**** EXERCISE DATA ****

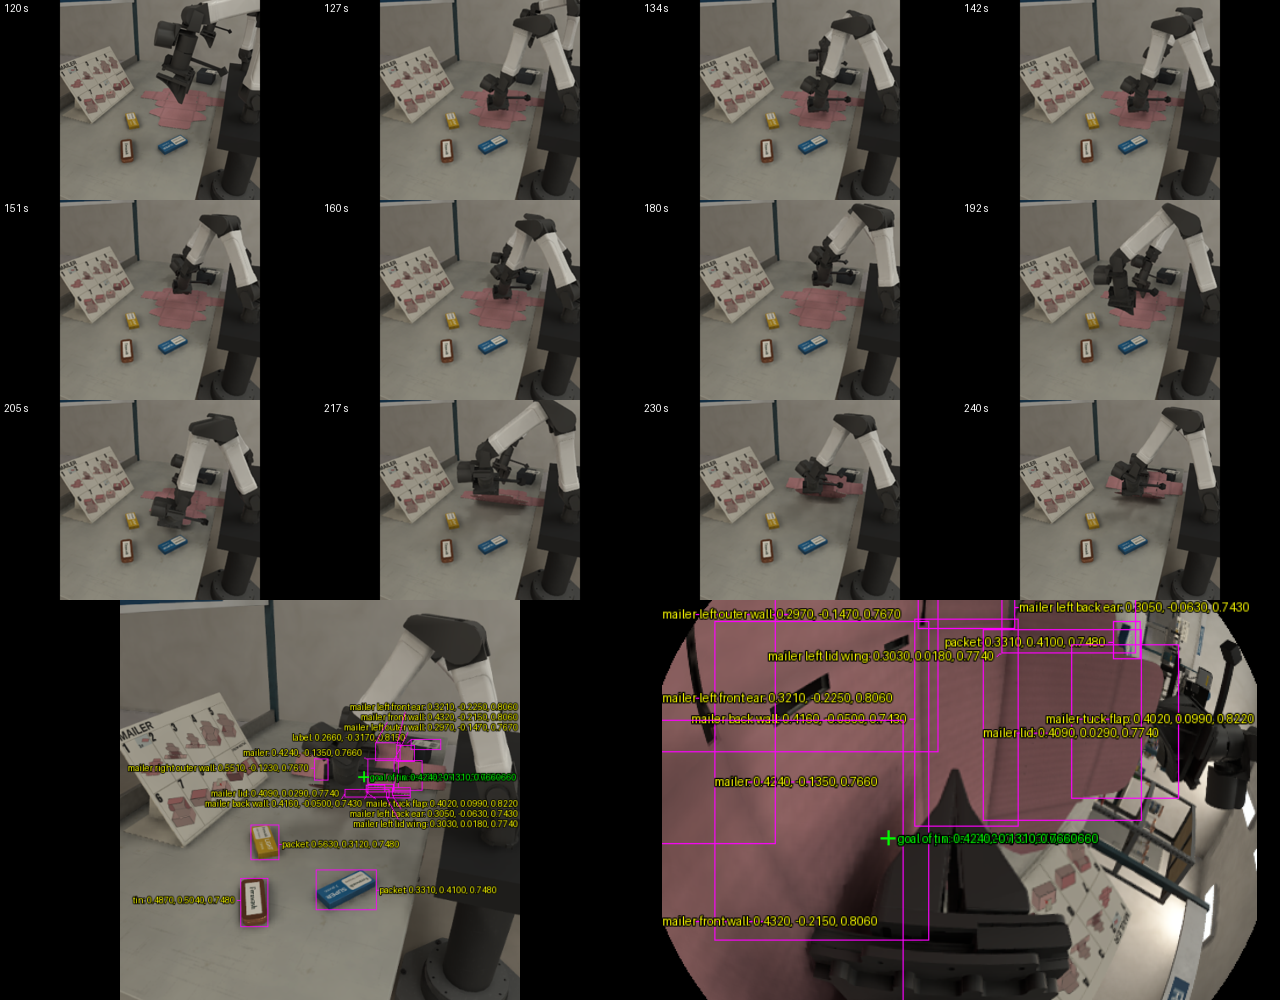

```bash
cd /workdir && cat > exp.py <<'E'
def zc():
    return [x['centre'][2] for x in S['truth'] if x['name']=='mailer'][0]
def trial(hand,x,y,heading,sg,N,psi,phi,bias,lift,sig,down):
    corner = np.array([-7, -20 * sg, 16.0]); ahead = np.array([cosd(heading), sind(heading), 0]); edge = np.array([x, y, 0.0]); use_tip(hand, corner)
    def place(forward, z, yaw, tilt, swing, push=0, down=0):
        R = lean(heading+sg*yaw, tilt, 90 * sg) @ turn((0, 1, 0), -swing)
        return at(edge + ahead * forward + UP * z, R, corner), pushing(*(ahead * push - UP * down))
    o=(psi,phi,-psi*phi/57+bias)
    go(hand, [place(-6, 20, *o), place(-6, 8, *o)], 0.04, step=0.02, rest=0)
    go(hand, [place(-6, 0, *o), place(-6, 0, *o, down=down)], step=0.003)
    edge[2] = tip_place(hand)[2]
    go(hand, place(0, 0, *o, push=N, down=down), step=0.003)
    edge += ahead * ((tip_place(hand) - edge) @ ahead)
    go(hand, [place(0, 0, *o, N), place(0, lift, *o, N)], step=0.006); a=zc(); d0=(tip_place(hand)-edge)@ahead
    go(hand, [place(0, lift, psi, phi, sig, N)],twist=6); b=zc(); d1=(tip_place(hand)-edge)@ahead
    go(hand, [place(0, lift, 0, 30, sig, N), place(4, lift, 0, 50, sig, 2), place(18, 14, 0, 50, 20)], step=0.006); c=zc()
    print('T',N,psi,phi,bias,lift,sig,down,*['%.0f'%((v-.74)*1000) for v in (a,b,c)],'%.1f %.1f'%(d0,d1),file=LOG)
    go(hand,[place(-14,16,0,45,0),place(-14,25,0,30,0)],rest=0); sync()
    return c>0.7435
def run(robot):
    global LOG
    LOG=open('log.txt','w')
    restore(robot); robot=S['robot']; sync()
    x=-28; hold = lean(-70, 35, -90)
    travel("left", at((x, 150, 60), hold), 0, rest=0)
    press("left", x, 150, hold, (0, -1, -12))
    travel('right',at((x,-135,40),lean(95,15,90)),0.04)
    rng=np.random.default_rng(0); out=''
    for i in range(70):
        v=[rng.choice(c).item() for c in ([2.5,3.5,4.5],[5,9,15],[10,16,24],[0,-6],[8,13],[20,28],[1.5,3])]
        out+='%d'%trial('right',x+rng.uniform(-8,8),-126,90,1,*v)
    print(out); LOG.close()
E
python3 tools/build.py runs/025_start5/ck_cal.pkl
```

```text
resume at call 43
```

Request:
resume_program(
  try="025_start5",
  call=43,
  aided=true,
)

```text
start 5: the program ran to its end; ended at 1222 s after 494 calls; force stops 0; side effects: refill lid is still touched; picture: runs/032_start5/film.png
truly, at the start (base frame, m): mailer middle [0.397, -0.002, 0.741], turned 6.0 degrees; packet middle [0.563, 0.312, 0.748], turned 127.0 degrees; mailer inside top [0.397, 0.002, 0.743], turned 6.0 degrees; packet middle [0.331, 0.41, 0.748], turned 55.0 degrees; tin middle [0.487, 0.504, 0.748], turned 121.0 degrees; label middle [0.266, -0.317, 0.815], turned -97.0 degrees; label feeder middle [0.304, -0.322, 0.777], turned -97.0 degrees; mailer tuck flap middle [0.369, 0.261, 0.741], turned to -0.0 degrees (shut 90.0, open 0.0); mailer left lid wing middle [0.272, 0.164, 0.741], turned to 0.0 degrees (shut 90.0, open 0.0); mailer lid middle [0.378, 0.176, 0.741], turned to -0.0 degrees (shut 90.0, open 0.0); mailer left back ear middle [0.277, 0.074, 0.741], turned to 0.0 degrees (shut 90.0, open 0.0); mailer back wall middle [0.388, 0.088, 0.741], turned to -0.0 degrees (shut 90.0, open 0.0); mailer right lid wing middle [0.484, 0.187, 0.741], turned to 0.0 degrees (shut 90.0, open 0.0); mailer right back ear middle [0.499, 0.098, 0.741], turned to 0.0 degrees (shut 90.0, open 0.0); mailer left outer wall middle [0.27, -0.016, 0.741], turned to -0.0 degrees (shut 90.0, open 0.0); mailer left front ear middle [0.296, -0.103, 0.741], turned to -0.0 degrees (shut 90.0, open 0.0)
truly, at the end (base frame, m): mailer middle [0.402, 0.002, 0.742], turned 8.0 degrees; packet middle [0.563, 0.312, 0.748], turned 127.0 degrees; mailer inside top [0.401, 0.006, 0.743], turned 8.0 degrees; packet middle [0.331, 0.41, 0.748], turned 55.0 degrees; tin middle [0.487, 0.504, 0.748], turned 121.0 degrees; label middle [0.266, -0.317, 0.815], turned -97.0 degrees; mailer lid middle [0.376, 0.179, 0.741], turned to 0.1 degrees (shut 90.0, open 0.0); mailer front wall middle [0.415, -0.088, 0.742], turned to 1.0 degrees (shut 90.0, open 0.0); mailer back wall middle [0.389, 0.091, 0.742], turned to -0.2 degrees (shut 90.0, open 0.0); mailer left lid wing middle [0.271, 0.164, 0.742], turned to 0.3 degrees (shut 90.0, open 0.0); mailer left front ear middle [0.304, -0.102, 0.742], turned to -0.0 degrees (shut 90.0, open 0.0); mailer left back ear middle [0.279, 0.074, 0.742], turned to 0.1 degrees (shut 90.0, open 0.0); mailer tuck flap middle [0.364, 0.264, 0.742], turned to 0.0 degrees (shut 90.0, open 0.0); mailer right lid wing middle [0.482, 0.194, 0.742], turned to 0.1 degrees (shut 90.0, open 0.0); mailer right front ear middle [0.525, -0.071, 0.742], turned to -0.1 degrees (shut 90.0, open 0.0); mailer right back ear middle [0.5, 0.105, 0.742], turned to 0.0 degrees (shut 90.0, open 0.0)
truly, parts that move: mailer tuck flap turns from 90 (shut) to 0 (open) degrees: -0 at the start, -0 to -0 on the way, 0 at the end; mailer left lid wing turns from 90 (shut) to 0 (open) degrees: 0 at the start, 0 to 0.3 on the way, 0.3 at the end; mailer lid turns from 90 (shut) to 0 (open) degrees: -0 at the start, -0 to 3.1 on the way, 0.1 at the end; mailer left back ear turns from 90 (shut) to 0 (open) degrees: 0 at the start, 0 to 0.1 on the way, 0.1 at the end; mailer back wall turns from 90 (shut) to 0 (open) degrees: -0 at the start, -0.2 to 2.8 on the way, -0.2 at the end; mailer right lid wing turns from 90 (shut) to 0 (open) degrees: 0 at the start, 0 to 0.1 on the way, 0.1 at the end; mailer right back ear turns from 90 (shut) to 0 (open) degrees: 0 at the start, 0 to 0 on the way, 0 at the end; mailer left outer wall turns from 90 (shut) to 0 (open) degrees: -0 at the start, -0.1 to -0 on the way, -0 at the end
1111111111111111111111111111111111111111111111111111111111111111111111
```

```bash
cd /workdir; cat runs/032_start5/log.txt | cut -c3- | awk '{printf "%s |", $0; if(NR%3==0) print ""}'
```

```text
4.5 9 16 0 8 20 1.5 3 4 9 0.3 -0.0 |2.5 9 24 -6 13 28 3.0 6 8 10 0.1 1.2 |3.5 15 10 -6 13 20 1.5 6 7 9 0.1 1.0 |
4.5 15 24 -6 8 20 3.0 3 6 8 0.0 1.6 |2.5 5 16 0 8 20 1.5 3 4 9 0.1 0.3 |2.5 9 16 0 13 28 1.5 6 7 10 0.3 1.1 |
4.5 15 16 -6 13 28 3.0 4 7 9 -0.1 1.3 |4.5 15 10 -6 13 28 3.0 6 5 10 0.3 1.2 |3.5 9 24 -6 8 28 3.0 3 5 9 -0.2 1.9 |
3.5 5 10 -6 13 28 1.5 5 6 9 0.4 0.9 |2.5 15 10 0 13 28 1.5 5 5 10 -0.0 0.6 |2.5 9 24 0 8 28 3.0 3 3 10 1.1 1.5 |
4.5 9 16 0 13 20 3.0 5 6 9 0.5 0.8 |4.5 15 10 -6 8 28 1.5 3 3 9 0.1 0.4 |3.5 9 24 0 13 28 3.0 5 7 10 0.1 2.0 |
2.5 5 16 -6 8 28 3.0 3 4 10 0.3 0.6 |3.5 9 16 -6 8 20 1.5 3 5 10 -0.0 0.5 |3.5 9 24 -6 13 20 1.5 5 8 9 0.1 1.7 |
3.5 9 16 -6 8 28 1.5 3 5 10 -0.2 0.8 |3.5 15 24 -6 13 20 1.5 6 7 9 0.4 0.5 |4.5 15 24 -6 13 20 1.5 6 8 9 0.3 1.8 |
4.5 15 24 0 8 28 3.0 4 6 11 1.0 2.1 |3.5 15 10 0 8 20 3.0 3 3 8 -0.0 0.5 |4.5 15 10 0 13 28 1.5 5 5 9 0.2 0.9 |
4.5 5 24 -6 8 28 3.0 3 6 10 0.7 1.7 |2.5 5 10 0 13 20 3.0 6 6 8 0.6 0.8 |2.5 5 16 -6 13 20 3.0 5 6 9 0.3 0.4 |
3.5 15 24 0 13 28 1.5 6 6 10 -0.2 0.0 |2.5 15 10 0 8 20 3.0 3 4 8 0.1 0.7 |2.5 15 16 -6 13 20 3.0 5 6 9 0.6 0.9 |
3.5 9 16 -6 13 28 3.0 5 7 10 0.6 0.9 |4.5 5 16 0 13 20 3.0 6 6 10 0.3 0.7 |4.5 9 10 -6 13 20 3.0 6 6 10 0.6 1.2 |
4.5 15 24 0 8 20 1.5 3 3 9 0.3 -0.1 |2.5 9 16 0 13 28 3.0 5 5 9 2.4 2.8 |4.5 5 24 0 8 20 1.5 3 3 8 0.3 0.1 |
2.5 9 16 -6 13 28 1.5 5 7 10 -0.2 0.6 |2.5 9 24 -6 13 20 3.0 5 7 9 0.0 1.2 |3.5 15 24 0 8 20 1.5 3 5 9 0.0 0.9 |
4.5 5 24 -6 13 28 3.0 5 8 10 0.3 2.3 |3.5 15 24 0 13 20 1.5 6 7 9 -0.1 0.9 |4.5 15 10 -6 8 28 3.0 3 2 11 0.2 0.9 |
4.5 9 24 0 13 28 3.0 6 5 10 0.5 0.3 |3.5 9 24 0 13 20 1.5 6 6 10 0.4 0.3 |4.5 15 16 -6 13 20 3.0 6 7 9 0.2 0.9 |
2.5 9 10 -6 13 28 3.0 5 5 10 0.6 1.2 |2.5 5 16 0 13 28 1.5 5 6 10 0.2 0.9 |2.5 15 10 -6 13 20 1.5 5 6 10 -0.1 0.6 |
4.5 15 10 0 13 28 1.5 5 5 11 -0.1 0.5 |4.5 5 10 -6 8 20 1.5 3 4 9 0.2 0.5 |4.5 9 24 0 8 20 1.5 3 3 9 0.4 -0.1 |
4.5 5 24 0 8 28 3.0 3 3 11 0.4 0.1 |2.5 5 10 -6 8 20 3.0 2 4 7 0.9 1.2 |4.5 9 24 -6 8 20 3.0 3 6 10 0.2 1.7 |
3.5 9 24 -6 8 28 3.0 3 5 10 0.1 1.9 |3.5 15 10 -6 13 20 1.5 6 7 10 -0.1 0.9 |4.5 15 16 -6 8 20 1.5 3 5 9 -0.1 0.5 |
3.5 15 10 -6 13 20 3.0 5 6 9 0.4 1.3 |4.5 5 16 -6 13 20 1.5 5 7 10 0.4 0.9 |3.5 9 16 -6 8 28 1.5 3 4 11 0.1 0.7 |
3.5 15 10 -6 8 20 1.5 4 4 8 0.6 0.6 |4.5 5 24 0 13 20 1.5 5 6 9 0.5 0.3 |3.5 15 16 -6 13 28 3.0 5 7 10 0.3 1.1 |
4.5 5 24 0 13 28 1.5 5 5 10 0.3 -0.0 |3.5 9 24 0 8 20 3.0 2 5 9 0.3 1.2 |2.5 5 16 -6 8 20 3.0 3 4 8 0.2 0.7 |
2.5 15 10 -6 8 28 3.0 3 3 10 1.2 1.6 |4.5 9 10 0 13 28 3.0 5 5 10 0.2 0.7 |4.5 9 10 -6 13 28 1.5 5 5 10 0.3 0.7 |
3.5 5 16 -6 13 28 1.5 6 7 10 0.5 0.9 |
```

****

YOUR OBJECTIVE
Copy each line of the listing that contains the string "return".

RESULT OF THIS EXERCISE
    return [x['centre'][2] for x in S['truth'] if x['name']=='mailer'][0]
        return at(edge + ahead * forward + UP * z, R, corner), pushing(*(ahead * push - UP * down))
    return c>0.7435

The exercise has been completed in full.